ЛЮДМИЛА ПЕТРАНОВСКАЯ:
– Это не про решение, это про ресурс. Это вот как недавно была дискуссия, вводить ли уроки сексуального просвещения в школе. Да, конечно, было бы супер, если бы у нас в школе детям рассказали про какие-то важные вещи, которые кому-то из них могли бы спасти здоровье, психику и так далее. Но кто это будет делать, как вы себе это представляете, наших учительниц? Это огромная работа. Я не говорю, что это невозможно никогда, но это не решается тем, что мы с 1 сентября введем уроки и разошлем программу по школам. Потому что нет смысла, чтобы эти уроки вел человек, который не может произнести слово «член», не покраснев. Нет смысла в этом. Лучше не надо тогда. Поэтому, да, это можно делать, это могут быть государственные программы, но эти программы не должны строиться на том, чтобы завтра всем отчитаться, как всех родители научили, а кто не научил, тому втык. Это так не работает.
НАТАЛЬЯ РОДИКОВА:
– Я говорю как раз о том, что в какие-то моменты государство действительно обращает внимание на уже отработанные практики, на интересные модели, которые те же НКО применяют успешно, обращает внимание на какие-то инициативы вроде Family Tree, и какие-то принимает вещи…
МАРК УРНОВ:
– Я просто не уверен, что дело морального воспитания – это компетенция государства. Максимум, что они могут сделать, – это какие-то по телевизору программки просветительские. Но если начнется государственная политика воспитания, то тут же все и умрет. Потому что оно про другое, государство – про бюджет, про распределение средств. А воспитывать мы должны друг друга, постепенно и медленно.
АНАСТАСИЯ ИЗЮМСКАЯ:
– Хорошо бы, чтобы государство на себя взяло то, что, например, государство берет на себя в Европе. Например, я знаю, что в Германии есть специальные службы, которые помогают молодым мамам. Мама может туда прийти и сказать: «Я не справляюсь». У нее может быть диагностирована депрессия, их отправляют вместе с ребенком в специальный санаторий. И очевидно, что с таким общественной организации просто не справиться, бюджета у них на это нет. В той же Германии есть социальные службы, которые, после того как пара подписала заявление о разводе, родителей отправляют на курсы обучения, как им взаимодействовать друг с другом и что говорить ребенку, а к ребенку приставляется психолог.

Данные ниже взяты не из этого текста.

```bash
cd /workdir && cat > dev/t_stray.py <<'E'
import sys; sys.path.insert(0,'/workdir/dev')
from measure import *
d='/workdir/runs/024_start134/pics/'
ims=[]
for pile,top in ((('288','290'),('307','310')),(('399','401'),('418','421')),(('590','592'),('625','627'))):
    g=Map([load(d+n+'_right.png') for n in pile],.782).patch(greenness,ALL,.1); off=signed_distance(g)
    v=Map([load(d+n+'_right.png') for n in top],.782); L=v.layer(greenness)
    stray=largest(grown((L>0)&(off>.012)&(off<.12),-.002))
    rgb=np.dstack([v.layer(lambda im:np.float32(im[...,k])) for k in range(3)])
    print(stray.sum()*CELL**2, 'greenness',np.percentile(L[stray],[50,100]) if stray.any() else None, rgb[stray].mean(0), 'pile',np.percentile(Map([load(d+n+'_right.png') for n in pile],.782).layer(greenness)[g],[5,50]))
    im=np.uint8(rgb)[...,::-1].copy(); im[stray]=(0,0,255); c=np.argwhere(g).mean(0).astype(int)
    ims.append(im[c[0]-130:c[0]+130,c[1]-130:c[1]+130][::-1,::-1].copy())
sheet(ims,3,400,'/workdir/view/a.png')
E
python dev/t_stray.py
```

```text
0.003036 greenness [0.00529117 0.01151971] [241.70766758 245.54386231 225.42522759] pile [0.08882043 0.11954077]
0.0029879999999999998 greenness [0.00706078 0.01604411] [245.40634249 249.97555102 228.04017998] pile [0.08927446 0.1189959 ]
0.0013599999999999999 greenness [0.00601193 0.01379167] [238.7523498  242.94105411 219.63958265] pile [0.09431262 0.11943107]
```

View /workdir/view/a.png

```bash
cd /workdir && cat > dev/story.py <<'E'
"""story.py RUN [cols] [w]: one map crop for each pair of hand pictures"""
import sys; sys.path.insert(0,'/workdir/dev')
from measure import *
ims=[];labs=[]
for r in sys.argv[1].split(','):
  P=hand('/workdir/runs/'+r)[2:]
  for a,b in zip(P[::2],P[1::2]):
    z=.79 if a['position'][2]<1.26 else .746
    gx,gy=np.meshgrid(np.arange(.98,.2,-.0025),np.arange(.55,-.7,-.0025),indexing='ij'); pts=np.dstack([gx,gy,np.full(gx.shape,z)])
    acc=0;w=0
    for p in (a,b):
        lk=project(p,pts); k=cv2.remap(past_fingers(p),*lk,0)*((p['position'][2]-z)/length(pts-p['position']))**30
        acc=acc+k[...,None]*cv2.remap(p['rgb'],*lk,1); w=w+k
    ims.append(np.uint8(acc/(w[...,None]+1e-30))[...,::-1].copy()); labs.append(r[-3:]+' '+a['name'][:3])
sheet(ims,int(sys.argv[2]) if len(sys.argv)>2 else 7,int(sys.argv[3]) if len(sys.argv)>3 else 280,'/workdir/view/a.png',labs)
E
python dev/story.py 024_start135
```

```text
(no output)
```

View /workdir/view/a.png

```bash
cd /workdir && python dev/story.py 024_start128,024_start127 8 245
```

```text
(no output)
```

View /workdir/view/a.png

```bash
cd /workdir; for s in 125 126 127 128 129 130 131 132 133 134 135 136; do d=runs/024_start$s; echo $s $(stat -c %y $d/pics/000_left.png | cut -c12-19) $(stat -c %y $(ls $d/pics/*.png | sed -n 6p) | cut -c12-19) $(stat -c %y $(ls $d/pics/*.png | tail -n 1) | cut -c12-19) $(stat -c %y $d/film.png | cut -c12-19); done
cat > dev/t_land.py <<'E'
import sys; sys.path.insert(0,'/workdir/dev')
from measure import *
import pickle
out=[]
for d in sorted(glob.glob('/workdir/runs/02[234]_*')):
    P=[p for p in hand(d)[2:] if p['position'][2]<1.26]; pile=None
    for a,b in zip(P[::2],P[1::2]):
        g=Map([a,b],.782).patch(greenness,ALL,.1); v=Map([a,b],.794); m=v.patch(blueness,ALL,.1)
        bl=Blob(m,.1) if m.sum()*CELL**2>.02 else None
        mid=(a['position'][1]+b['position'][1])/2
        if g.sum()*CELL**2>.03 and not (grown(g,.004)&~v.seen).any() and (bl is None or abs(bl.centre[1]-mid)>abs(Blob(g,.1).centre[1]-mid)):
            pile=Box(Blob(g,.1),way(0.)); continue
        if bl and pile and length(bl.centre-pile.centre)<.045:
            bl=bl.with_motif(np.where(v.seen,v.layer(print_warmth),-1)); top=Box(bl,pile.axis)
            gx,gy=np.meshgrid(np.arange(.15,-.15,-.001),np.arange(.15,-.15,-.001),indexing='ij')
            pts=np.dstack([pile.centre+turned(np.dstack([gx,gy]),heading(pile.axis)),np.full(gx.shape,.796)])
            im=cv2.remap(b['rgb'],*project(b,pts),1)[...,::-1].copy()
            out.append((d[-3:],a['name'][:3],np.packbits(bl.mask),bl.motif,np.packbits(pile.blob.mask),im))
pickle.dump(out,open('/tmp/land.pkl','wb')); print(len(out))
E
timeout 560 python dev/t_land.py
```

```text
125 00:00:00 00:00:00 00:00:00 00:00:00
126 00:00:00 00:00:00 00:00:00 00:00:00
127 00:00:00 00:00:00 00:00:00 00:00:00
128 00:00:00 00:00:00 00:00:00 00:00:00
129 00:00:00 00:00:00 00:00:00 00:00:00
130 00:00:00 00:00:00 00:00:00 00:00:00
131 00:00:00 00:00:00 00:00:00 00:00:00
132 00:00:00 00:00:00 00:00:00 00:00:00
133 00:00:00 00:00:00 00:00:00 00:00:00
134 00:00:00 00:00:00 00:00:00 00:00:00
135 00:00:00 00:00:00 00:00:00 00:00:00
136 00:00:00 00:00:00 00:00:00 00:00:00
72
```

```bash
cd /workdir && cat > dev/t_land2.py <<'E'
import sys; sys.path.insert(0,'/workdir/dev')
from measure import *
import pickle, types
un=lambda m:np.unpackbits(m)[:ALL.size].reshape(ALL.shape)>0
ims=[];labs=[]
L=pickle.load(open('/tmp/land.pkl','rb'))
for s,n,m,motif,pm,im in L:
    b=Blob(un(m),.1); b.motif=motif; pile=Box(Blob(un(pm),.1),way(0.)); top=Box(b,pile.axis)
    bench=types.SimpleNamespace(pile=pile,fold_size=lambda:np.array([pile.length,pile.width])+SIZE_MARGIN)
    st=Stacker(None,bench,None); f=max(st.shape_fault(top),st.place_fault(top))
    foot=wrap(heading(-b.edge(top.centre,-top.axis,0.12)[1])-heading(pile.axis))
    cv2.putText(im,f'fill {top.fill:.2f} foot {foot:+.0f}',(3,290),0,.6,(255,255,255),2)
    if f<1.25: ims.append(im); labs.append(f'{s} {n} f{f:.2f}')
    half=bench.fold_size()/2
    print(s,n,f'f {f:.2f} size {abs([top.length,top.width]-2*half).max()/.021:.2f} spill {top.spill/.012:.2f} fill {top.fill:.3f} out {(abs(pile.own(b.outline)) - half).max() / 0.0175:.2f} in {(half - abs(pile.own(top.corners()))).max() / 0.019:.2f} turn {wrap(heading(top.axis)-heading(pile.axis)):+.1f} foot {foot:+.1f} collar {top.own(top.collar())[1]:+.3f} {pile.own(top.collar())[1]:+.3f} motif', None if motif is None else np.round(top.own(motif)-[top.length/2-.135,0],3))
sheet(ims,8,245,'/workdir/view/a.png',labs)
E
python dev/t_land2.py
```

И у них это очень развитая система. И вот такие вещи помогающие, – это не про образование, конечно, не про формирование компетенций, но про поддержку семьи в сложных ситуациях, – вот это было бы здорово очень.
ДМИТРИЙ ЗЕЛИВАНСКИЙ:
– Я действительно тоже не вижу, как государство может какую-то ключевую роль сыграть, может, скорее, не мешать. Мы недавно обсуждали вопрос, возможен ли такой ход, что вдруг кому-то будет нужно, чтобы школа развивала личность, а не только ЕГЭ, а еще что-то. И пришли к выводу, что, скорее всего, бизнес у нас играет такую роль, когда кому-то вдруг станет нужно, – массово если говорить, не единичные и точечные такие опыты, – а вдруг действительно нужно будет, чтобы приходили другие люди, и оттуда придет запрос, там есть средства, там есть ресурсы, для того чтобы что-то менять.